Published on March 04, 1998

The Long Hard Road Out of Hell
By Marilyn Manson, with Neil Strauss
(Regan Books/HarperCollins)

The 1970s were no doubt a particularly scary and bizarre period in American history, but even against the various horrors and oddities -- the Zodiac Killer, macrame handbags, et al. -- Alice Cooper managed to stand out from the rest. The son of a Mormon preacher, Cooper (ne Vincent Furnier) combined ghoulish lyrical imagery ("Dead Babies") and a flair for high theatrics (excessive mascara; fun with guillotines) to outrage the morally upright and sell millions of albums.

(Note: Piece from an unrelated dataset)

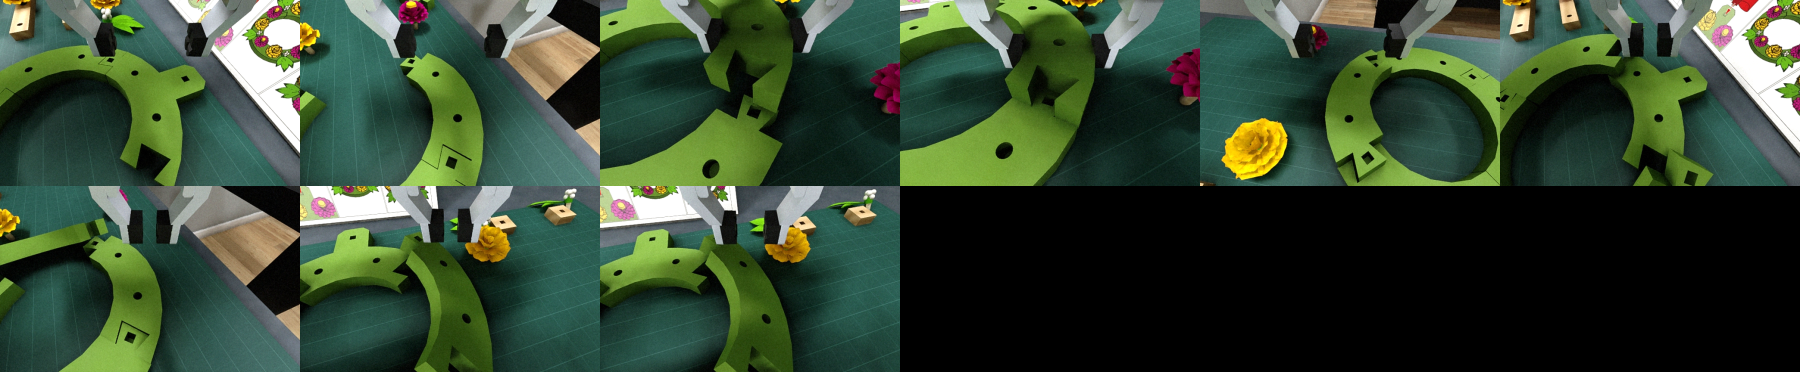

To the general citizenry, he was the musical embodiment of Evil, accused of everything from causing a teen suicide (way before such accusations were trendy) to killing chickens onstage (which he did, but only unintentionally). In 1976, he took time out to put his tale on paper, resulting in Me, Alice: The Autobiography of Alice Cooper. Surprisingly enough (or maybe not), Cooper did much to debunk his public image in said tome. Oh, sure, there were the details on debased groupies and trashed hotel rooms, but he also likened his onstage persona to "a Marvel comic book character." Furthermore, he insisted that "Golf is my passion ... [t]hat's what Alice Cooper fantasizes about, not killing chickens." Suddenly, those appearances on Hollywood Squares made a lot more sense.

Who knows how many trees have perished in the name of the lowly rock autobiography, the pulp eaters of publishing, existing only to gratify the egos of the eardrum-rupturing, narcissistic troglodytes who populate the pop charts. Too many, no doubt, but it's easy to see why rockers are tempted into such an endeavor. Besides another stack of royalty checks, the world of autobiography promises stars an opportunity to set personal matters straight, expound on important Issues, and prove that they're capable of doing something beyond crafting simplistic riffs and second-grade-level lyrics -- like hiring ghostwriters to transcribe their ramblings and assemble them into something resembling coherence.

Given the obsessive detail -- the cat-eye contacts, the sculpted music videos -- that has gone into crafting Marilyn Manson's image as America's three-in-one musical bogeyman, threat to Christianity, and vilified champion of individualism, we should have all expected that a volume by, about, and starring the '90s' version of Alice Cooper, Marilyn Manson (with Marilyn Manson pictures in it!), would hit the shelves of America's bookstores sooner than later. Sure, it might be presumptuous to foist that apologia upon the public a mere year-and-a-half after entering the spotlight, but what the hell -- fame is a capricious mistress, and today's potential best-seller is tomorrow's sure-fire clearance item. The Long Hard Road Out of Hell isn't a bad read at all -- it's at least twice as engaging as Antichrist Superstar, Manson's 1996 breakthrough third album. The book, co-written by Neil Strauss (a frequent contributor to Rolling Stone, Spin, and the New York Times), is broken up, like Antichrist Superstar, into three main sections that chronicle the transformation of Manson from Midwest Everykid to nationally reviled/worshipped Symbol of Evil.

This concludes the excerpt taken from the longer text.